Keep it civil please ;) (don't want any flamewars, we've had enough of those recently)

Oh, and a strawpoll too, because why not?

http://strawpoll.me/5162118
Post edited August 09, 2015 by BillyMaysFan59
AMD is my preference. Not very expensive, good price-performance ratio and good software support in the form of drivers and and proprietary tech. I'm currently on Windows only though.
I developed a real appreciation for the 11.6" form factor laptop when I was working overseas and needed to have two laptops with me at all times (and had three, because I wasn't about to be without a personal laptop...). Since they tend to use integrated graphics, I got to try out playing games on the HD4000 series chipsets; and since the laptops were little, they were usually 1366x768 resolution. HD4000 played Deus Ex: Human Revolution, Divinity 2: Ego Draconis, Skyrim, Witcher 2, Warlock 2, and XCOM: Enemy Unknown just fine at 1366x768 with most settings on high (except draw distance, where available).

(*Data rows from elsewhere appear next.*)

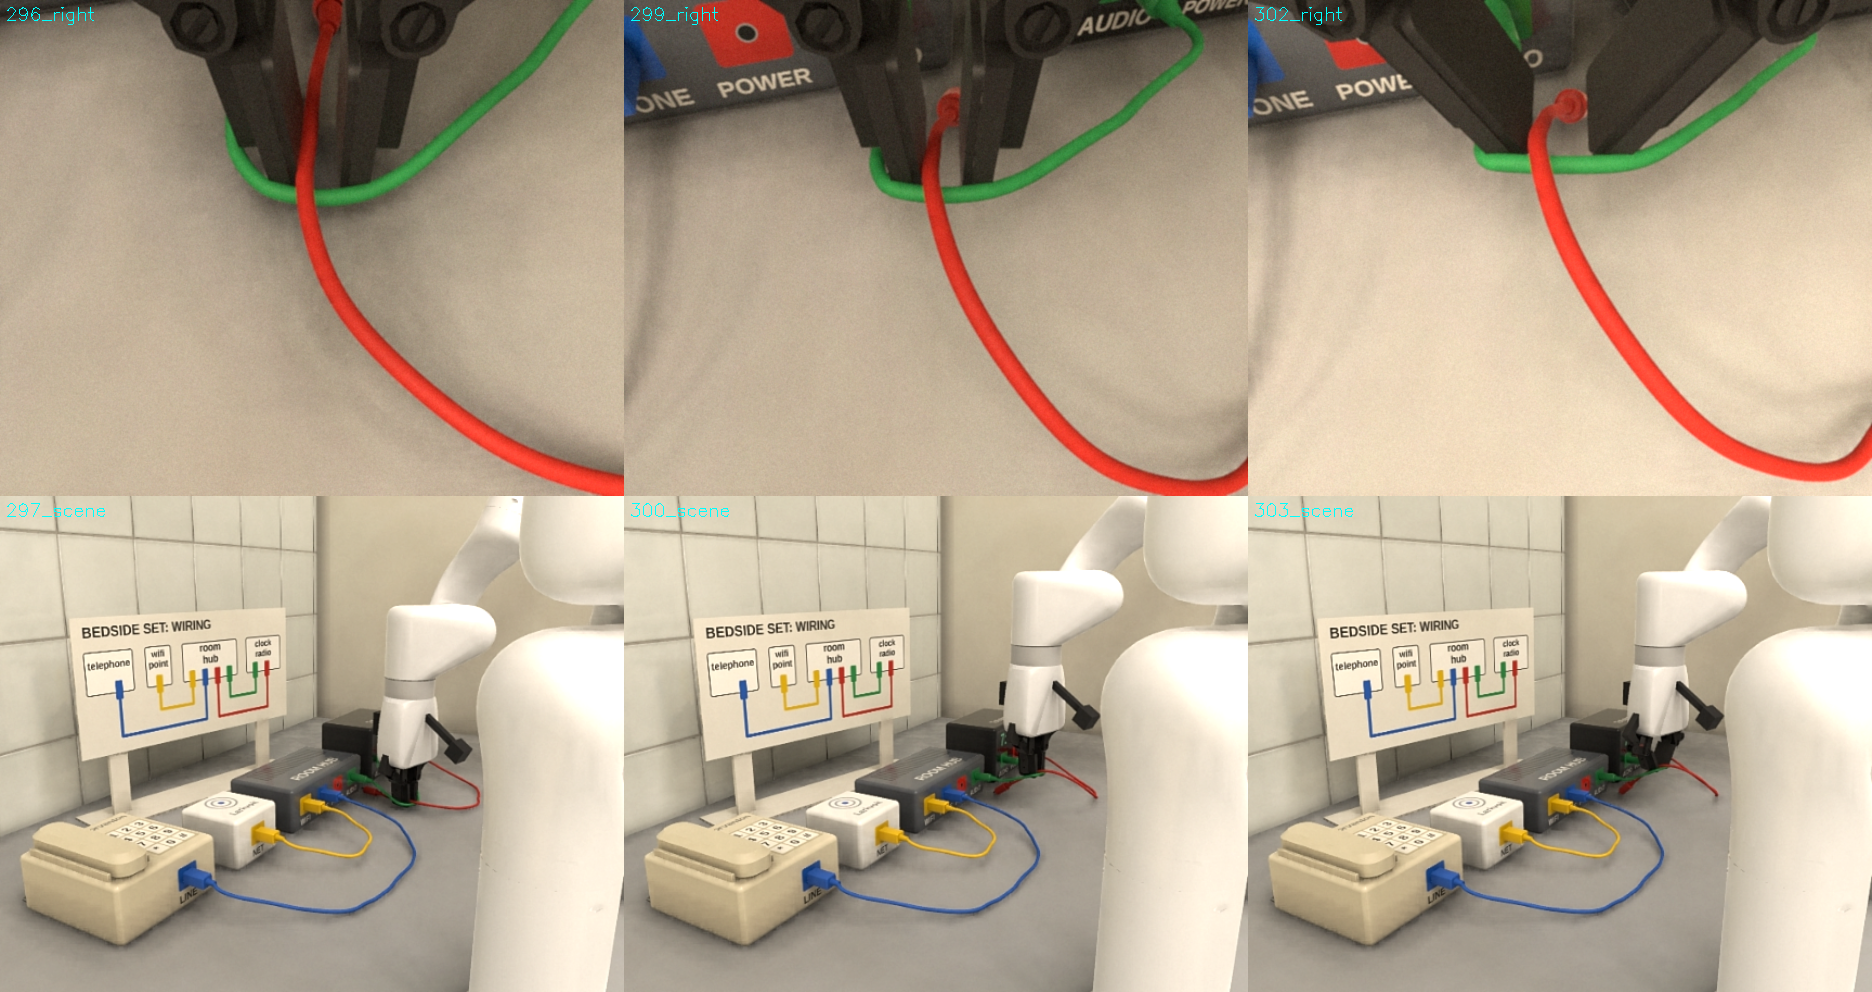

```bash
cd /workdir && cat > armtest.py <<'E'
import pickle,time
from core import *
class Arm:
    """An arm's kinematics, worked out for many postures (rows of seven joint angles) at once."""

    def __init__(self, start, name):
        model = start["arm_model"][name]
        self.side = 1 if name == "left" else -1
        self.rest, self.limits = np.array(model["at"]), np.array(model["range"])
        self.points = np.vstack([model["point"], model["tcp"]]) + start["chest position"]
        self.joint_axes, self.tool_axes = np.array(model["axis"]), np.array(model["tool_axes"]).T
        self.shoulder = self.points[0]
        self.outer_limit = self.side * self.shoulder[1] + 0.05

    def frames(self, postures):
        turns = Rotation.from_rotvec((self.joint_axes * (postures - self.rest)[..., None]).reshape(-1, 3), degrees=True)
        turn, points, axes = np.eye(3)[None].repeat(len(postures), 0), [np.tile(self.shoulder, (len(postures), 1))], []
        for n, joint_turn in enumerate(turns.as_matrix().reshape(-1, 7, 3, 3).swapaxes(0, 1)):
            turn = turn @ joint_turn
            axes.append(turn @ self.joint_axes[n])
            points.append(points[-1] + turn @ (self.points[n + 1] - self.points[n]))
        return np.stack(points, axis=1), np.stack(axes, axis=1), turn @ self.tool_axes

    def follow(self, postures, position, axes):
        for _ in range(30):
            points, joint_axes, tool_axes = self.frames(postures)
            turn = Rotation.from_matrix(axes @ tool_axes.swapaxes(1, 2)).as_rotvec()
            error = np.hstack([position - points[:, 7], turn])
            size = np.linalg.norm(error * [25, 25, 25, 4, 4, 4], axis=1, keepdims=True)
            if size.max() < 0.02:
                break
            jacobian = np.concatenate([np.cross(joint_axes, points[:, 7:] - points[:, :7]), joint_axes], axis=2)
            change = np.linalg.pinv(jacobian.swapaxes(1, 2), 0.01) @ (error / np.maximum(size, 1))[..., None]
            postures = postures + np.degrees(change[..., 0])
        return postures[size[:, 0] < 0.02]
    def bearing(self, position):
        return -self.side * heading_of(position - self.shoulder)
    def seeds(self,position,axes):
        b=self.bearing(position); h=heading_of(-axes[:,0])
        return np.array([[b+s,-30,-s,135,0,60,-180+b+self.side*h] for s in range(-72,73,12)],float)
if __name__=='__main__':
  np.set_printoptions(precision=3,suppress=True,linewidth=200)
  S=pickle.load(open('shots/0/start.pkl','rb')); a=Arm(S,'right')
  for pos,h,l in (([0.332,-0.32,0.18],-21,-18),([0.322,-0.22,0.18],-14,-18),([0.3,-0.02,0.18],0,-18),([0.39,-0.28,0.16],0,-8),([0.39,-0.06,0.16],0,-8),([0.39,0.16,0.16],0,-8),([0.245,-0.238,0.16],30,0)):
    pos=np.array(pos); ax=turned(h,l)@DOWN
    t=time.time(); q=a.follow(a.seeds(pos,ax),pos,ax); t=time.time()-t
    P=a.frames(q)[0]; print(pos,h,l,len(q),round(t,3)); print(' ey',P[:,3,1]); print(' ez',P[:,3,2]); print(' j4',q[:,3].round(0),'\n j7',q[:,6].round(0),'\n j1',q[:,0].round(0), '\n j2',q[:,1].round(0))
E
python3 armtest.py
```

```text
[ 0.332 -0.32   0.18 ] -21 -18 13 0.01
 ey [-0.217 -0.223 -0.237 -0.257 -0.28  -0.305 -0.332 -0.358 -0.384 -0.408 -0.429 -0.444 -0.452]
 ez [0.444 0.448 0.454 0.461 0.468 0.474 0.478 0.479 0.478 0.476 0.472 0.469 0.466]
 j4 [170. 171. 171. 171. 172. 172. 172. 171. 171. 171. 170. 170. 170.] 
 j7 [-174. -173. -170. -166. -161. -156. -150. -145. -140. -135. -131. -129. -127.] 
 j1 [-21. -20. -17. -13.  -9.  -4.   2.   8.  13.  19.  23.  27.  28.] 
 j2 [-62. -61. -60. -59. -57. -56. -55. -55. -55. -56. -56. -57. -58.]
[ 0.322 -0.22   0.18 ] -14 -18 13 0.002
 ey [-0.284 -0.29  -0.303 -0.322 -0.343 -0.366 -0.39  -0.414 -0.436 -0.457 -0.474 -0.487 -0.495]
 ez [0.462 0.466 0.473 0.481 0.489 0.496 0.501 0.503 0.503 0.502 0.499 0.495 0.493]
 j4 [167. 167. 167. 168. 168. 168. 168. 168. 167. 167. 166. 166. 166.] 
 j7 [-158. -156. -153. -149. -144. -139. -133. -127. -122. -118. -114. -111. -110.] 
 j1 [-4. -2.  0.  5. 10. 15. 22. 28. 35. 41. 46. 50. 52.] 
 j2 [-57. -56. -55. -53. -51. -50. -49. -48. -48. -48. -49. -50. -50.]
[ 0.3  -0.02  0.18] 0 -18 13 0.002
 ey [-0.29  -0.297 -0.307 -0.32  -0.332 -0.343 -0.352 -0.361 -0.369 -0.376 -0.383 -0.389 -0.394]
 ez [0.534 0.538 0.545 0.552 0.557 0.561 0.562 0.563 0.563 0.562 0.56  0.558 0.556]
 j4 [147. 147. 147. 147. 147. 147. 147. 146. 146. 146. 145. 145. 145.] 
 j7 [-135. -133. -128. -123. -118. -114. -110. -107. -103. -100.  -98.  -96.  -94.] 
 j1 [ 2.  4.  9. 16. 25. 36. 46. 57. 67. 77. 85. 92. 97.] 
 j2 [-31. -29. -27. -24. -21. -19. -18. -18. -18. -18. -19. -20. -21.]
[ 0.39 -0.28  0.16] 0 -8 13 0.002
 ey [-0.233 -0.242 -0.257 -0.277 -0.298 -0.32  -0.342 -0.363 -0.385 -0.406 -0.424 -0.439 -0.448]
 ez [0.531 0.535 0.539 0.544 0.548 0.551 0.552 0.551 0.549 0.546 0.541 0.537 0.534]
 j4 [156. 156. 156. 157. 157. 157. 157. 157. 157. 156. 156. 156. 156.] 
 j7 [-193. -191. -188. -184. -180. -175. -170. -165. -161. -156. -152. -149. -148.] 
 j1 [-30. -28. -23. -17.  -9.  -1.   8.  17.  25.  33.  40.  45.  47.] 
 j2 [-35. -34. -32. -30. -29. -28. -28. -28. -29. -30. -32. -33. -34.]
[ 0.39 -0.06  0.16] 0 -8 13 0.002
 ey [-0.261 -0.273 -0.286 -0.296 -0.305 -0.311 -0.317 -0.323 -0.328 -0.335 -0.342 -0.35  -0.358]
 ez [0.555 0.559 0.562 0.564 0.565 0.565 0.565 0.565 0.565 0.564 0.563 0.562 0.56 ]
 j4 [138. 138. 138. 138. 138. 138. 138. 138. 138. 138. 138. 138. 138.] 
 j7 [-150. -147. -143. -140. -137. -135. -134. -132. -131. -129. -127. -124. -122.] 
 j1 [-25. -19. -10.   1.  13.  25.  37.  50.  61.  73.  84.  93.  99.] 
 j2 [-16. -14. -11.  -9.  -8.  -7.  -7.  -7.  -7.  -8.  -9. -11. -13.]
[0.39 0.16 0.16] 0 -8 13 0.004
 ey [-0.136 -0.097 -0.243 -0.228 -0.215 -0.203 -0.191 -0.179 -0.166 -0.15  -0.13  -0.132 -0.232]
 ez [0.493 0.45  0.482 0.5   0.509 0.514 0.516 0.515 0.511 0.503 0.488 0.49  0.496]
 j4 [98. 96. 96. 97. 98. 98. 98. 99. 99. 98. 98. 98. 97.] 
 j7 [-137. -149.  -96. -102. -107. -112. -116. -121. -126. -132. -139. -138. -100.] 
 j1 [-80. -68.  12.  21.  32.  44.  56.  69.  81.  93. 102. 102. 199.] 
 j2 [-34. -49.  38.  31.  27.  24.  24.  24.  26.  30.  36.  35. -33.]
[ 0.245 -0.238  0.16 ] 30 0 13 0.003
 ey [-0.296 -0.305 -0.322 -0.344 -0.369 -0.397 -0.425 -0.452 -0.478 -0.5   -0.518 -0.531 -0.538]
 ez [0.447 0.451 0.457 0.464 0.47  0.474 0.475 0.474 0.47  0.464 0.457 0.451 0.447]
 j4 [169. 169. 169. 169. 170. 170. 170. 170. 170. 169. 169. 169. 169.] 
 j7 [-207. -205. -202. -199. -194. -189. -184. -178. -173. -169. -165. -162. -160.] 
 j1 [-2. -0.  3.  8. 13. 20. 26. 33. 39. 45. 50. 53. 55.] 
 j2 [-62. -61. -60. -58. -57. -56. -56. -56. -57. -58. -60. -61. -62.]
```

I'm quite impressed by the little Intel that could. I wouldn't use it for desktop graphics but it's definitely good enough for all my mobile needs.
NVIDIA. My first NVIDIA card was a 440 MX, since then I always bought NVIDIA. I loved the way they used one driver for all cards, that was making it very easy to use a NVIDIA card. In 2006 or 2007 ATI (wich was sold to AMD later) began to use the same kind of drivers, but before that it was really difficult to find the right driver for an ATI card. I`m also using NVIDIA because I don`t know how good an AMD card works together with non AMD CPUs.
I prefer Intel because their GPUs are the best supported with open source drivers on Linux. (Just stay away from the GMA 500 if buying older hardware.)
If you can tolerate bit high temperature go for AMD.
If you have some spare bucks and you want performance beast go for Nvidia.
If you want high temperature and don't have extra bucks. Well that's where Intel comes in.
Intel is budget friendly gpu wih decent performance but some games have trouble to run on it.
My vote is for Nvidia although I am an Intel user.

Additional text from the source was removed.